Paying closer attention to forced labour

While adherence to the UNGPs presents a useful first step for companies to establish an overarching framework, companies in Malaysia should also pay close attention to forced labour – highlighted as an area of high risk for the country.

This is in light of the recent spotlight on high profile allegations faced by Malaysian companies on forced labour, including on the nature and extent of protection accorded to migrant workers. In fact, this issue has been identified as a high-risk issue for Malaysia since 2015, in a Strategic Framework by Suruhanjaya Hak Asasi Manusia (SUHAKAM), Malaysia’s National Human Rights Institution.

Forced labour – sometimes referred to as modern day slavery – has been defined by the International Labour Organisation (ILO) as “work that is performed involuntarily and under the menace of any penalty”. Today, forced labour tends to exist in more subtle means such as debt bondage, retention of identity documents or excessive overtime. Thus, companies should consider the ILO’s 11 indicators of forced labour when assessing their business operations and supply chains.
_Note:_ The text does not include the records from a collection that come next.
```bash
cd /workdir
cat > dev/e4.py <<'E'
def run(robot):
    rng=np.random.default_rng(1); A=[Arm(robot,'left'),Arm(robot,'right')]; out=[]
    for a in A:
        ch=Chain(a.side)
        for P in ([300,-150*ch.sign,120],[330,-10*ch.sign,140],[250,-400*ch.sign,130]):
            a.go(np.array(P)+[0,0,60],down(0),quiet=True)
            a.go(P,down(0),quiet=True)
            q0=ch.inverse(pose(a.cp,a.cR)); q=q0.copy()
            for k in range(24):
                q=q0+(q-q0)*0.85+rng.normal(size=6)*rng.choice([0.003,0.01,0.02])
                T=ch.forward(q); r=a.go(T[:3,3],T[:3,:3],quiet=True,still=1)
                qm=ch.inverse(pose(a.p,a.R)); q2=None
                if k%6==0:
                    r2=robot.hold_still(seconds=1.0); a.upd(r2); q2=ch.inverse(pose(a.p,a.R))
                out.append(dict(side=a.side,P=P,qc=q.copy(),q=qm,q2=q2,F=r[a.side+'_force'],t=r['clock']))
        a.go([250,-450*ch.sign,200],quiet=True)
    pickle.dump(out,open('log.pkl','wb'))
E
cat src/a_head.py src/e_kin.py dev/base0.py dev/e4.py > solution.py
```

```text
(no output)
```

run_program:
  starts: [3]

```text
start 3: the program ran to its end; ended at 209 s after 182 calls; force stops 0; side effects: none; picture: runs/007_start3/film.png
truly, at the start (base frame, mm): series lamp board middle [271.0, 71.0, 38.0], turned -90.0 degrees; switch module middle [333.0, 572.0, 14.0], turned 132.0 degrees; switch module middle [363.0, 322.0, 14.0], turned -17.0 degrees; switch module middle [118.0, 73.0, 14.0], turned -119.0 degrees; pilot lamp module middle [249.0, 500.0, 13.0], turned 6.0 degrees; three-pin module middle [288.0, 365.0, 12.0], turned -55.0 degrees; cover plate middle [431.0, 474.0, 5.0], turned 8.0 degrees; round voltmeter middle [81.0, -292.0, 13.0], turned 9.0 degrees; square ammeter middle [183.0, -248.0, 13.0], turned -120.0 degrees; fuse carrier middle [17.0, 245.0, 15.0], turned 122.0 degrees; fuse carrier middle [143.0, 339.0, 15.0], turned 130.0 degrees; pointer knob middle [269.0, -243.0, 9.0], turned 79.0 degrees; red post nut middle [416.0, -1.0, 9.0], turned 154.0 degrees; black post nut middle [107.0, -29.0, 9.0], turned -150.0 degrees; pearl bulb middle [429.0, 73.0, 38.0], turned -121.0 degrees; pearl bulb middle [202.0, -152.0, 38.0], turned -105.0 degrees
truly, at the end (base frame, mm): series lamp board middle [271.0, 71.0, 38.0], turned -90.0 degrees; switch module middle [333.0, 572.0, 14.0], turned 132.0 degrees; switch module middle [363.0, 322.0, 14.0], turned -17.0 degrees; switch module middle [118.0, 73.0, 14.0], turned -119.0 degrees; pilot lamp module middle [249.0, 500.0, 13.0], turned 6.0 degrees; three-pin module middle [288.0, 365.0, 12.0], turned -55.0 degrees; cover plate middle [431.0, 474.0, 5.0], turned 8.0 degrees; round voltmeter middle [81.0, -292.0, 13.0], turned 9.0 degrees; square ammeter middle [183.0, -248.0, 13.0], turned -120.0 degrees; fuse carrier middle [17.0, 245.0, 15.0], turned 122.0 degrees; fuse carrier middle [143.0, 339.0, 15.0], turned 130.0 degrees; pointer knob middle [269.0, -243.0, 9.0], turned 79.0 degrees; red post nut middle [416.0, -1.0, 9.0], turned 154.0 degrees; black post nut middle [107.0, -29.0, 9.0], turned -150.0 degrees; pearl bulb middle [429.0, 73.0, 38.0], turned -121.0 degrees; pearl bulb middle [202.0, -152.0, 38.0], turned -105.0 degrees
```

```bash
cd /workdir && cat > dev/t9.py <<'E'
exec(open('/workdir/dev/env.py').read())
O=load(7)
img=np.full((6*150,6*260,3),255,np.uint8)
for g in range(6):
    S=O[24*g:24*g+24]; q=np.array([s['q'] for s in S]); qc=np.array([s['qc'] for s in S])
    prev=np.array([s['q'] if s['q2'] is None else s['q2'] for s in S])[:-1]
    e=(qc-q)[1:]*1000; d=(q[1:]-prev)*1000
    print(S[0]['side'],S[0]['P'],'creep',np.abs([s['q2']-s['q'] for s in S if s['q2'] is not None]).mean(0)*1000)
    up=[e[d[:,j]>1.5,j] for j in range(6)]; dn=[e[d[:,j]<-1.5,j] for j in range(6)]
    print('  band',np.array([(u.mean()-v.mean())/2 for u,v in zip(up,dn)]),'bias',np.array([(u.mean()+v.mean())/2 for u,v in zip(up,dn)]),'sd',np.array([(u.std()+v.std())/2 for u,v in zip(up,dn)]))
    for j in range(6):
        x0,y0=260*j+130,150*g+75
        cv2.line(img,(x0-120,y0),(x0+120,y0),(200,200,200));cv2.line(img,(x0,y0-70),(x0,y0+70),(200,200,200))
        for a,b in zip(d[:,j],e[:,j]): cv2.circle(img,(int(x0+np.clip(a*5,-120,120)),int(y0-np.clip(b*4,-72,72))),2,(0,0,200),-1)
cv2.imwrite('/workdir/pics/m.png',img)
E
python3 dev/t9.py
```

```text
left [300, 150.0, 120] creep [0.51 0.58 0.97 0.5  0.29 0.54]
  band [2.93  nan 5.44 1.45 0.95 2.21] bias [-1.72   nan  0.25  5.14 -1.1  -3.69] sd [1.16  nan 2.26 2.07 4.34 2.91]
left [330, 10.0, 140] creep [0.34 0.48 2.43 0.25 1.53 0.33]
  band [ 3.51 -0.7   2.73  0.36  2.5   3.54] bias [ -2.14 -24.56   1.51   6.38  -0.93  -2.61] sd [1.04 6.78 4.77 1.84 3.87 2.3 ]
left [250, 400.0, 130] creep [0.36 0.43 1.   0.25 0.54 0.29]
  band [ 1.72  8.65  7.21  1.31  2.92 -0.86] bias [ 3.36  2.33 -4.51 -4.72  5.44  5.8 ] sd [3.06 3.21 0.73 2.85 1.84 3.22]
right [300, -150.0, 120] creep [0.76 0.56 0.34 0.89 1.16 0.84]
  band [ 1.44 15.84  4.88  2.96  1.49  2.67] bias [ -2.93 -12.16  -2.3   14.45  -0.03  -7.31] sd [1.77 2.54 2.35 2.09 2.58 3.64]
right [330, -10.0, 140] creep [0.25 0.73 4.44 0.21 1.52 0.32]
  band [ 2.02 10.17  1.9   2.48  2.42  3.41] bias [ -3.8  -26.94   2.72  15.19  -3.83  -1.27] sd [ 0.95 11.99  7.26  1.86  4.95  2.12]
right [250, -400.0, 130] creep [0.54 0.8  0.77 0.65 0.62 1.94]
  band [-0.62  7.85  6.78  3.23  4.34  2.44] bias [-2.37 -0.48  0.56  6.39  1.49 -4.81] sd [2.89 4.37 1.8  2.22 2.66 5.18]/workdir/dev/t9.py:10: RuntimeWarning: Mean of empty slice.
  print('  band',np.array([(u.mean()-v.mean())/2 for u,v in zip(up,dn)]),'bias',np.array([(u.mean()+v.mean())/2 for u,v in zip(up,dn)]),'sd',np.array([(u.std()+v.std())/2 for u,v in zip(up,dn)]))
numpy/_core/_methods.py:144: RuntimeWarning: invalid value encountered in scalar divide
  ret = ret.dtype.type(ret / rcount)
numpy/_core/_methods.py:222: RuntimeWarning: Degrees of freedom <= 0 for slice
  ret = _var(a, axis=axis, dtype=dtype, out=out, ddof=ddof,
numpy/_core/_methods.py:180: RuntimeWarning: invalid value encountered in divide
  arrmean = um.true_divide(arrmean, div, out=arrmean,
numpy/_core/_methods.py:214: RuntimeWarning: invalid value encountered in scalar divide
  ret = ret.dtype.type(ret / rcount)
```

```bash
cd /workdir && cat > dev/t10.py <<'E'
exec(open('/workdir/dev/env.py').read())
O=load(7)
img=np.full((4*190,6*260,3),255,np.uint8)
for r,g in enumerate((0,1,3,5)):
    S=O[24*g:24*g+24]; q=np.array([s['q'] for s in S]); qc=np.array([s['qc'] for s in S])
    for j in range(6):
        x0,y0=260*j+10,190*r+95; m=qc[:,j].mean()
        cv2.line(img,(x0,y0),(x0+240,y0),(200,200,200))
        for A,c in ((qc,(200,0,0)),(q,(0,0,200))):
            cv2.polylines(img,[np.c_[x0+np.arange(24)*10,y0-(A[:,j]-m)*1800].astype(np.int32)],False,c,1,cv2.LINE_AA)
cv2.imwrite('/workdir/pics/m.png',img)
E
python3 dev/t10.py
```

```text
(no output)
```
To help companies take action to combat forced labour and trafficking, the ILO has also developed their
10 Principles for Business Leaders to Combat Forced Labour and Trafficking:

  1. Have a clear and transparent company policy, setting out the measures taken to prevent forced labour and trafficking. Clarify that the policy applies to all enterprises involved in a company’s product and supply chains
  2. Train human resource, compliance officers, and auditors in means to identify forced labour in practice, and seek appropriate remedies. ILO’s indicators of forced labour include retention of identity documents, withholding of wages and debt bondage.
  3. Provide regular information to shareholders and potential investors, attracting them to products and services where there is a clear and sustainable commitment to ethical business practice including prevention of forced labour
  4. Promote agreements and codes of conduct by industrial sector (as in agriculture, construction and textiles), identifying the areas where there is risk of forced labour, and take appropriate remedial measures
  5. Treat migrant workers fairly. Monitor carefully the agencies that provide contract labour, especially across borders, blacklisting those known to have used abusive practices and forced labour
  6. Ensure that all workers have written contracts, in language that they can easily understand, specifying their rights with regard to payment of wages, overtime, retention of identity documents, and other issues related to preventing forced labour
  7. Encourage national and international events among business actors, identifying potential problem areas and sharing good practice
  8. Contribute to programmes and projects to assist, through vocational training and other appropriate measures, the victims of forced labour and trafficking
  9. Build bridges between governments, workers, law enforcement agencies and labour inspectorates, promoting cooperation in action against forced labour and trafficking
  10. Find innovative means to reward good practice, in conjunction with the media

A wealth of resources are free and publicly-available for companies to help companies take stock of where they currently stand against human rights. Some useful self-assessments include:

  1. Human Rights Compliance Assessment: Quick Check by the Danish Institute of Human Rights
  2. Global Compact Self-Assessment Tool by the UN Global Compact
  3. Rapid Self-Assessment: COVID-19 and Human Rights Risks by the UNDP

Looking ahead, companies should anticipate greater emphasis on business and human rights, and begin ensuring that they have taken steps to respect human rights in their operations and across their value chain.